И то, что когда-то считалось порочным и низменным, создало культ, имеющий целью – сладость собственных мучений.
Грех и порок сделались новыми идолами современности, и их названия стали писать с прописной буквы.
Темным и страшным кошмаром, как химерические звери Средневековья, надвигалась похоть, хватала, рвала, кусала, истощала и душила человека.
Беспощадная, сильная и прекрасная своим нечеловеческим ликом, мечтательная похоть полонила мир.
И художники отдались ей, со скрежетом борясь с её властью.

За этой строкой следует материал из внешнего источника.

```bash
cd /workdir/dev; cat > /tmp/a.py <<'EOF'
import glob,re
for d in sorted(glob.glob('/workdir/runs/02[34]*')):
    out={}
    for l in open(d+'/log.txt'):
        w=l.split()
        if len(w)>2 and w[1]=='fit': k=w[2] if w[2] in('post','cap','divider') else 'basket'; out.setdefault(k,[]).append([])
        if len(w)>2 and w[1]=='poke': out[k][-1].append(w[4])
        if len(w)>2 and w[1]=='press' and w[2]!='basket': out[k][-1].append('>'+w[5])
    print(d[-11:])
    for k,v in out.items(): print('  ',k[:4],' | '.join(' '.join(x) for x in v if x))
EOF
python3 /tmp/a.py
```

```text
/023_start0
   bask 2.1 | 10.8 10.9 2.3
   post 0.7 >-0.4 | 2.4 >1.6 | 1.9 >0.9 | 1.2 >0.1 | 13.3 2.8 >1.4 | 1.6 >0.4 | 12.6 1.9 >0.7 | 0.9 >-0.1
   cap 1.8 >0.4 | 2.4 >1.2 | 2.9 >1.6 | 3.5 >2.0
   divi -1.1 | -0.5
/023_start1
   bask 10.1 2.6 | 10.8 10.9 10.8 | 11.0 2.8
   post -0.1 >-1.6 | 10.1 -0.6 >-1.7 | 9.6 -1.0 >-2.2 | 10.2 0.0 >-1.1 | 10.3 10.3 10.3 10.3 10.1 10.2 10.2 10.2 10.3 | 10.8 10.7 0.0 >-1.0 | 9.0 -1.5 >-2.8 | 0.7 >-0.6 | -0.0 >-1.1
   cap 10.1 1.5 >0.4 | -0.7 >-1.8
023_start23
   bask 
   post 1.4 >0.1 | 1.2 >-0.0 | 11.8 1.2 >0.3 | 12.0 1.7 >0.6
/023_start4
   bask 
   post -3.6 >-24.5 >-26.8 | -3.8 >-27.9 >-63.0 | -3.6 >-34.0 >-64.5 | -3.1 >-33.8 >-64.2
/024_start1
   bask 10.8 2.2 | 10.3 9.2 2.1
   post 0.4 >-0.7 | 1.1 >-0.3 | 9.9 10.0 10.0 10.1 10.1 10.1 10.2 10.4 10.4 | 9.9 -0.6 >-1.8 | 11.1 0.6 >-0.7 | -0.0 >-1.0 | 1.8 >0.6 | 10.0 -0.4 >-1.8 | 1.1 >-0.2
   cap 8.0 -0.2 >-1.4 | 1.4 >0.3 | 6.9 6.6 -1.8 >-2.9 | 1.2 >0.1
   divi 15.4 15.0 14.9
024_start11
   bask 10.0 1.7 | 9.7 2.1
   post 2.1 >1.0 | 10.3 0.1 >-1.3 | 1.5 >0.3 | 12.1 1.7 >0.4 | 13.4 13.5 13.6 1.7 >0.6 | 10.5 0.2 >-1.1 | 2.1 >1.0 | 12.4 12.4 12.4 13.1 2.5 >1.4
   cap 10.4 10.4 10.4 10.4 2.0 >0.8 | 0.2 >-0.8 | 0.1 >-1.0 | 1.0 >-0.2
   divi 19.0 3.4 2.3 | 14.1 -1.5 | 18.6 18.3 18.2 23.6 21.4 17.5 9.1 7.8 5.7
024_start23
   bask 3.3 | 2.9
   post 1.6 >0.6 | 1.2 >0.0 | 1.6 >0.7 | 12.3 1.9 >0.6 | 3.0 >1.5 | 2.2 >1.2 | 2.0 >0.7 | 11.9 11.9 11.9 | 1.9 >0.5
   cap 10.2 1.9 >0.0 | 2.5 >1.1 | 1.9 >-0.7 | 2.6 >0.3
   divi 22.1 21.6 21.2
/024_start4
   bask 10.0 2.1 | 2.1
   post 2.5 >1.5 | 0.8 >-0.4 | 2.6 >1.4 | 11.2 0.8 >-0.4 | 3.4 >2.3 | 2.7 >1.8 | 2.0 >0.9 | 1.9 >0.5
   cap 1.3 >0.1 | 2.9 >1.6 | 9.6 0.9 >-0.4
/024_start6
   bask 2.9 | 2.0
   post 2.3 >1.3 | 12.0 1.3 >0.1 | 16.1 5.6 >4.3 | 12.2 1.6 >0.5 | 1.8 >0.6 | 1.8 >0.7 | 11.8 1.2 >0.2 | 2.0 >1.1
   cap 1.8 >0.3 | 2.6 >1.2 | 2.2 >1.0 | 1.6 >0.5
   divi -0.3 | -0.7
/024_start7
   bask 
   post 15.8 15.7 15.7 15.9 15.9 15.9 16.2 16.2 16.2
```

Так после женщин Достоевского пришли героини Врубеля, Сомова, Бальмонта, Сологуба, – все покорные цепям чувственности.
Грусть породила мечту об уродливом, безобразие – боль, боль – возбуждение пола.
«Святых легко отличить, а уродство всегда фигурно – личность в нем видна, в чем явное пороков превосходство».
Так безобразие в новом символе веры было названо прекрасным. Впрочем, разница была только для тех, кто еще помнил старые символы.
В этом новом поклонении уродству таилась радость садиста, какое-то нравственное утешение за то унижение, что терпишь, любя уродливое.
В ореоле жуткого соблазна родились новые чувственные экстазы.
«У Веры отвислые груди, но я люблю их – едко» говорит Зиновьева-Аннибал в «Тридиати трех уродах».
Эта фраза могла быть сказана только в наши дни.
Так совершилось моральное и внешнее превращение женщины.
Тип грустной и больной женщины появился сперва в литературе, а потом перешел в живопись.
Уже у Достоевского и Чехова нам нравились только больные, страждущие и грустные.
Сологуб пошел дальше. В его творчестве – квинтэссенция современной любовной мечты. Он не довольствуется тем мучительным, что дает жизнь; он искусственно и нарочито придумывает физические и нравственные страдания. Чаще даже не страдания, а легкие боли.